More on the new menu

(Continued from page 1)

“One hundred percent of the franchise operators in the test made the decision to invest in the new TurboChef oven, which was very encouraging,” Pendergast said.

The Denver test, which includes five company-owned and 15 franchised units, includes new meats and cheeses and new bread options, along with new pastas, salads and desserts.

A Steak Burger sandwich, for example, includes the chain’s steak with double cheddar, pickles, onions, sesame seeds, ketchup and mayo on an upgraded Italian white roll.

“It’s not a burger but it gives the flavor profile of a hamburger,” Pendergast said.

The new menu also upgrades classic Quiznos sandwiches like the best-selling Italian with the addition of provolone cheese, sweet peppers and Italian vinaigrette on ciabatta bread, for example.

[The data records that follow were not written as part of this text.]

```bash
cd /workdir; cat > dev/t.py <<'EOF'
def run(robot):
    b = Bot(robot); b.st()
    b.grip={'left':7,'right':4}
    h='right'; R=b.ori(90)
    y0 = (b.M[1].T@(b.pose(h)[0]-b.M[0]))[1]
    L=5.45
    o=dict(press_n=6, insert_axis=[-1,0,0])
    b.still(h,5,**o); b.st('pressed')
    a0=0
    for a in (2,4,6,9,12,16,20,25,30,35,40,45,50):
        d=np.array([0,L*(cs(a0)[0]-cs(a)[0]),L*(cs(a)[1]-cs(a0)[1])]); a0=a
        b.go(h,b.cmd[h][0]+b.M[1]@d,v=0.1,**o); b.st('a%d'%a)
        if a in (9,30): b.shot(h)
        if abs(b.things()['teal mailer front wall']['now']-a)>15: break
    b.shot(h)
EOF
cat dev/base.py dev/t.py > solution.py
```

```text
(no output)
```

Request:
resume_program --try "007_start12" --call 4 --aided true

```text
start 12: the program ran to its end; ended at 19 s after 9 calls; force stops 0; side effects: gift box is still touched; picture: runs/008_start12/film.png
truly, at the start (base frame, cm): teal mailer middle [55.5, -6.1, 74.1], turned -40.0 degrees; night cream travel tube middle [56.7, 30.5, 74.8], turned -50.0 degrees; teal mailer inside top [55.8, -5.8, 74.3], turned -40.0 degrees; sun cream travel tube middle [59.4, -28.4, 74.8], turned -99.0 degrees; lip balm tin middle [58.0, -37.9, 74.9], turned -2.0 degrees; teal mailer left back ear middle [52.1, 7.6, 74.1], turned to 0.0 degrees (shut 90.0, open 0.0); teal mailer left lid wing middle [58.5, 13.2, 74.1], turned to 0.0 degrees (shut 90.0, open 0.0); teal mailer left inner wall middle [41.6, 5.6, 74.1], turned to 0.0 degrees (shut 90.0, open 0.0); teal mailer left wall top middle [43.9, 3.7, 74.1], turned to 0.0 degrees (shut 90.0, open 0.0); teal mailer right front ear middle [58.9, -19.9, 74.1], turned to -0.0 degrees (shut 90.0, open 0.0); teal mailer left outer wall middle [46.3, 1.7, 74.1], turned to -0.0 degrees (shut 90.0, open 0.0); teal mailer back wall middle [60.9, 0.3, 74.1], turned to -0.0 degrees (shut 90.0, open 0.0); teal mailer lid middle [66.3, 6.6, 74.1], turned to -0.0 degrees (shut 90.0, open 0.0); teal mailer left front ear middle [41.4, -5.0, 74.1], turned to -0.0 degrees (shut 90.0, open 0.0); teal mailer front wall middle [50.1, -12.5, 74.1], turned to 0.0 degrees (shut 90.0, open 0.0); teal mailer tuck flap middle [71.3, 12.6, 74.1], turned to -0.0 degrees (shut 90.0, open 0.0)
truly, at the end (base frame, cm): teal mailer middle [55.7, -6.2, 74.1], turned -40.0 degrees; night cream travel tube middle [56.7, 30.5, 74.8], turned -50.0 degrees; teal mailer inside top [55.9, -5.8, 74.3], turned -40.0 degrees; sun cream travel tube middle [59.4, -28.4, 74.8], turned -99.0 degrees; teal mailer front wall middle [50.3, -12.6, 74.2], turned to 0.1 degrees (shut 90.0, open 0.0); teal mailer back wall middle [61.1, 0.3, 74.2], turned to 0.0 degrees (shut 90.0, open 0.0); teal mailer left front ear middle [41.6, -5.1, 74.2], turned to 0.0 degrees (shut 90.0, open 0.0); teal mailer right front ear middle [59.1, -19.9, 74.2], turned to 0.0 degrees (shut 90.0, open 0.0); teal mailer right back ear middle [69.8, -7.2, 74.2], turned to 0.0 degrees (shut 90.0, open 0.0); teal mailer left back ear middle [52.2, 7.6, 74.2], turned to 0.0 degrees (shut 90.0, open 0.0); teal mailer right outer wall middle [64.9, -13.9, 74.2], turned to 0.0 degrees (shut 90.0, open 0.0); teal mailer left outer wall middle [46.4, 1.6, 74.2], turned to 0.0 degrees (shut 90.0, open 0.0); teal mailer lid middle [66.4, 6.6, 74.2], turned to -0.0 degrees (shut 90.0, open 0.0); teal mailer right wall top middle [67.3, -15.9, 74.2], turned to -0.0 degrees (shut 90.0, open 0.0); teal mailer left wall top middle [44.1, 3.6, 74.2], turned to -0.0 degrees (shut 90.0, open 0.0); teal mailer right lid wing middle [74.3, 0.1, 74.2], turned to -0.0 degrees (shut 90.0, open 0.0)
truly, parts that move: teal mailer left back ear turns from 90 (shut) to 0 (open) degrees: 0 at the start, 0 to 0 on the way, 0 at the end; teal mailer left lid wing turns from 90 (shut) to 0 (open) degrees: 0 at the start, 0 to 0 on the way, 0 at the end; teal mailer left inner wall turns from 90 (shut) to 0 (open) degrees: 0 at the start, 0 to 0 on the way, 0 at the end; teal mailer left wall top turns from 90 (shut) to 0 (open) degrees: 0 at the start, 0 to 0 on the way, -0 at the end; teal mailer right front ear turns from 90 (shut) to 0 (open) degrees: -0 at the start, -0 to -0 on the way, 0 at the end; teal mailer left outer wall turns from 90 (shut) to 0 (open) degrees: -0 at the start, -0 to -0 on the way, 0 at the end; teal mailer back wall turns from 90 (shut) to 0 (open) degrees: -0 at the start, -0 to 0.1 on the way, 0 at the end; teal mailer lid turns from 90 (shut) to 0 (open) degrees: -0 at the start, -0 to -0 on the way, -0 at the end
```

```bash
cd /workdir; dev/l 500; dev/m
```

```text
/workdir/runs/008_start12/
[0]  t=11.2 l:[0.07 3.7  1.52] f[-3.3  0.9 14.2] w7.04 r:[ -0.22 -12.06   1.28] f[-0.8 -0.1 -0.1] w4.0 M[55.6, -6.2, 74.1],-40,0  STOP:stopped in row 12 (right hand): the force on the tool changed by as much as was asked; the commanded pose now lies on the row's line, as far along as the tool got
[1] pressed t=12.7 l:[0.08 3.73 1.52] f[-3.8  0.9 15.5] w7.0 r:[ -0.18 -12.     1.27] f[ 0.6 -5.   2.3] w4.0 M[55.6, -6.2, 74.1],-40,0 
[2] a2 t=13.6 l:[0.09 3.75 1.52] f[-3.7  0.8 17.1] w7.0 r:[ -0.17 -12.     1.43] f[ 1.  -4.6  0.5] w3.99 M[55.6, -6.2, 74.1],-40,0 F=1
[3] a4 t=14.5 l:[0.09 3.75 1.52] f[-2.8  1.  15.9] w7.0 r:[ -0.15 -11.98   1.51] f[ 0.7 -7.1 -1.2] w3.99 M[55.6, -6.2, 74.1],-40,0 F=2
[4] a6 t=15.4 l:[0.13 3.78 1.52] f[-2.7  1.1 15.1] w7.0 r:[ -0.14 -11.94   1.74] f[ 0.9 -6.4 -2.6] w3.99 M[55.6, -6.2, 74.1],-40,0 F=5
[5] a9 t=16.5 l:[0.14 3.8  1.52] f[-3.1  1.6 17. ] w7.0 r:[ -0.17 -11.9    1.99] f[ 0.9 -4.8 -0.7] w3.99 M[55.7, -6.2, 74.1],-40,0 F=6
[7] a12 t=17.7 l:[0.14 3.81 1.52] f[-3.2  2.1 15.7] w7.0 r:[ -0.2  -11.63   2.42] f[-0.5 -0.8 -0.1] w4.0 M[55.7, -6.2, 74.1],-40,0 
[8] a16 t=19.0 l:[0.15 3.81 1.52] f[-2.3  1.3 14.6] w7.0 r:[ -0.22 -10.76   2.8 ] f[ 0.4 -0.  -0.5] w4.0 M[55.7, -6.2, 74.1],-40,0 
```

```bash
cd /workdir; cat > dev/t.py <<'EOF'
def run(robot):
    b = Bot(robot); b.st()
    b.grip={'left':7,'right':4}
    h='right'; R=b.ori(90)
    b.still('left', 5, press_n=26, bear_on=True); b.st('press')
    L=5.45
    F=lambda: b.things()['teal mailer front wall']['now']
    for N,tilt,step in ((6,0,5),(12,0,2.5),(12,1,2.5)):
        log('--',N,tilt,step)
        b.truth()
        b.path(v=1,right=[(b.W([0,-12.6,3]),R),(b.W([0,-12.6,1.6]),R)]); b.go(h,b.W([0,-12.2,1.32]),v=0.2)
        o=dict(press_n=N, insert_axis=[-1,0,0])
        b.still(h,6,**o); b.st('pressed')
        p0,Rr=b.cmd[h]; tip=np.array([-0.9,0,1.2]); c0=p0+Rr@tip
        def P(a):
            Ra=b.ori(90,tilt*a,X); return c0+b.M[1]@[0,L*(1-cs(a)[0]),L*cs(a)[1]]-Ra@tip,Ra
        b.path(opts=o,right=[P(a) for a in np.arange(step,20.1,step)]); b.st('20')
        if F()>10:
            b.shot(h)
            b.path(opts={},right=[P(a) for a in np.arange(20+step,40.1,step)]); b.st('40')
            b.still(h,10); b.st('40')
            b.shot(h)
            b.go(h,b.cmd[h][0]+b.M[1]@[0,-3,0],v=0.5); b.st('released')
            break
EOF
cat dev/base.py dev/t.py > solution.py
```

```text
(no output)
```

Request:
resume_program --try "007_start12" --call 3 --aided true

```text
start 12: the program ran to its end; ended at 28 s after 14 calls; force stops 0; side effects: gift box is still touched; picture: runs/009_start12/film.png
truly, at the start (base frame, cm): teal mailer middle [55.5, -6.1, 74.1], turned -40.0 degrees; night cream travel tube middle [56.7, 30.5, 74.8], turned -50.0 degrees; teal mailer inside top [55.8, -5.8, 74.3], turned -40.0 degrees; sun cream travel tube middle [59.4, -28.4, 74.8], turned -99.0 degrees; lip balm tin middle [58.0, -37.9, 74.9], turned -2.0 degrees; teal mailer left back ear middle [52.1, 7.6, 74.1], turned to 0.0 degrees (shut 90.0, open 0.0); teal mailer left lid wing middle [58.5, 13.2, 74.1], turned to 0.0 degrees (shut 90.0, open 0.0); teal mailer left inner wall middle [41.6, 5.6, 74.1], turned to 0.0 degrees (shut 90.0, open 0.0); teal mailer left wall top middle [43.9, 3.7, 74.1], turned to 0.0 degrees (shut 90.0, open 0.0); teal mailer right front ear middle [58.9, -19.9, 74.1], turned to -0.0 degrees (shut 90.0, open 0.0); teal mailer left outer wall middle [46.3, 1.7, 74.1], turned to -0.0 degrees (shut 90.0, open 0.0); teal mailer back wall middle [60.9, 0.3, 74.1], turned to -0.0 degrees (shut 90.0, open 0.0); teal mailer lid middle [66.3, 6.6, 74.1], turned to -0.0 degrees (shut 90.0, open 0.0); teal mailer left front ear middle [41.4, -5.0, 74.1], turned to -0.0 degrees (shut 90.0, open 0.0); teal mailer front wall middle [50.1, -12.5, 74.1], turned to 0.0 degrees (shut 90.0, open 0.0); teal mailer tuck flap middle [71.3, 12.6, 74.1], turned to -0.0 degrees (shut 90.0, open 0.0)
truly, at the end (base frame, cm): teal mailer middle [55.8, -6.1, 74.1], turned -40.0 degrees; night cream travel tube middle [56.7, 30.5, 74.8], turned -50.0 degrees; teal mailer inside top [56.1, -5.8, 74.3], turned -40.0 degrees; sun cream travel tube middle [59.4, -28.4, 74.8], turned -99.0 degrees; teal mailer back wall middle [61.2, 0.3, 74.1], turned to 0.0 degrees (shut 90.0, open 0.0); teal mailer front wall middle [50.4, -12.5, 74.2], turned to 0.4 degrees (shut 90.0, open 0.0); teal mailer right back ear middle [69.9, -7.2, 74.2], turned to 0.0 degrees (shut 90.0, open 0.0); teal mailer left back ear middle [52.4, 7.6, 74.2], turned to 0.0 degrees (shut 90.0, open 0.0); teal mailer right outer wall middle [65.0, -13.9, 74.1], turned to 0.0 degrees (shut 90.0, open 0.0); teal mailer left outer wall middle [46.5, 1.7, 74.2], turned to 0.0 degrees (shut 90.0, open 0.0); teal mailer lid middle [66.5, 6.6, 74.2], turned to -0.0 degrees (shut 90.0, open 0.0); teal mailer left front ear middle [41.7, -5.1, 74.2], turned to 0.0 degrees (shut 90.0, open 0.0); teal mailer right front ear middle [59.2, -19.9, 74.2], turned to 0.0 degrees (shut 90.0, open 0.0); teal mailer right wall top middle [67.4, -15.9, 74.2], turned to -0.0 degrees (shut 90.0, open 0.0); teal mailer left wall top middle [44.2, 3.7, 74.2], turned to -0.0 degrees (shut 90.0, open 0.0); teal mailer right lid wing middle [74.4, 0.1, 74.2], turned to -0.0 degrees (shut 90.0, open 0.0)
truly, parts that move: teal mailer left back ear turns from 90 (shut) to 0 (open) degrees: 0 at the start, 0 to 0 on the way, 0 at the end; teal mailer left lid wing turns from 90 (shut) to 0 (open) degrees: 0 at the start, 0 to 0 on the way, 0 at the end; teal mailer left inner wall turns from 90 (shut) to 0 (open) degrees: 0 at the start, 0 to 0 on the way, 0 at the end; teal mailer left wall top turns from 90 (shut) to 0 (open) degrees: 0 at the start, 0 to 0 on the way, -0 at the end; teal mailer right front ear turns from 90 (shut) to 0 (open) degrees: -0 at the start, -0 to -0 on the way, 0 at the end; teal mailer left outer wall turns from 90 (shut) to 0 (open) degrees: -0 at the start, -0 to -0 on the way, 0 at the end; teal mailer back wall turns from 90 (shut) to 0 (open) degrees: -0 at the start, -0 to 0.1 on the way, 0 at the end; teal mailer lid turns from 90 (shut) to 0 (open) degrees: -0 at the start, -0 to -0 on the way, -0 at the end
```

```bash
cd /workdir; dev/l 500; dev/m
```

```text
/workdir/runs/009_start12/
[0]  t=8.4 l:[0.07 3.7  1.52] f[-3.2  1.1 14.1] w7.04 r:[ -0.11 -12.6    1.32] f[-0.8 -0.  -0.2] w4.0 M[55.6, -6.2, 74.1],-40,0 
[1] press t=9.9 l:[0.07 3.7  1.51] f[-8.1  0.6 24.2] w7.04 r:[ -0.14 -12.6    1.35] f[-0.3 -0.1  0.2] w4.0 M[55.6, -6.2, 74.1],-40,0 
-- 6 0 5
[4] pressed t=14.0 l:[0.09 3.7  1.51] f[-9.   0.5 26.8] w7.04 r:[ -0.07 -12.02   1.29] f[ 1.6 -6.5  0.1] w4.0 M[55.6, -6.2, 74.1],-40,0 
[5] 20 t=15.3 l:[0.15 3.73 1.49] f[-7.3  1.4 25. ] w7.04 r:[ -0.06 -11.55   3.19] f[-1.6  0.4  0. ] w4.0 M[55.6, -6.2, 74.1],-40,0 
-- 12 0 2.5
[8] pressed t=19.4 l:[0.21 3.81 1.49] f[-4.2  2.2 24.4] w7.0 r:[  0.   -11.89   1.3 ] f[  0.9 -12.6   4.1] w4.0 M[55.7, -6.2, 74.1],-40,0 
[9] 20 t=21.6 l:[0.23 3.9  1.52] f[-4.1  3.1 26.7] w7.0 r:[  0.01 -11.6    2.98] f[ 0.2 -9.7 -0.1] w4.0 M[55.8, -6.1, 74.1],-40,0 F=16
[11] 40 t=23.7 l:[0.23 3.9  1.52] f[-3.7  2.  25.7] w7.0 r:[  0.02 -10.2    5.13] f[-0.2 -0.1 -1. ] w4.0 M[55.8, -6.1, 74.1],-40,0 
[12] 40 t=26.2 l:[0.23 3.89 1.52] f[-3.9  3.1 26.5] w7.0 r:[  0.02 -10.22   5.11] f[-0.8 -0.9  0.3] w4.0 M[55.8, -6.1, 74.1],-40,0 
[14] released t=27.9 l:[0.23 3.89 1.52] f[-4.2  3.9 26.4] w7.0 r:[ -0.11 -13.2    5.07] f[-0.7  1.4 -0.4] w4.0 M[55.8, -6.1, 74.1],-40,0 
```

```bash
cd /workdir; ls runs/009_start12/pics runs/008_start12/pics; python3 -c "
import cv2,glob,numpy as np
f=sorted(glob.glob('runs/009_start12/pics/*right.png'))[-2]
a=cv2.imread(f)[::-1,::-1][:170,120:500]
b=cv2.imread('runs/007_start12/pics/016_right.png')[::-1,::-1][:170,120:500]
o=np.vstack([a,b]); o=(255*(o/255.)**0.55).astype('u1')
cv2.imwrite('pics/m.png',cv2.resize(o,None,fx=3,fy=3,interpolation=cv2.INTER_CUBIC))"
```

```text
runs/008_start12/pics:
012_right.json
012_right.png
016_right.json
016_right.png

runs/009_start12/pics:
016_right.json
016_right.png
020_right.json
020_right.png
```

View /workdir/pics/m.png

The Classic Italian (salami, mortadella, capicola, ham, provolone, sweet peppers, lettuce, tomatoes, onions and Italian Vinaigrette on Ciabatta) from the Denver revitalization menu test. Photo: Quiznos Grill

The test menu is being supported in Denver with an integrated marketing campaign with the tagline “Live Toasty, Eat Toasty,” including TV ads, radio, digital, and local unit efforts.

The campaign focuses on a “First Bite Guarantee,” giving customers the opportunity to get their money back or replace their order if they don’t love it.

“It’s a way to reduce any barriers to trial and emphasize not just the food but renovating the brand positioning,” Pendergast said.

The Denver test also included a comprehensive clean-up of the 20 restaurants, making sure everything was in good repair and retraining team members to better execute the menu, Pendergast said.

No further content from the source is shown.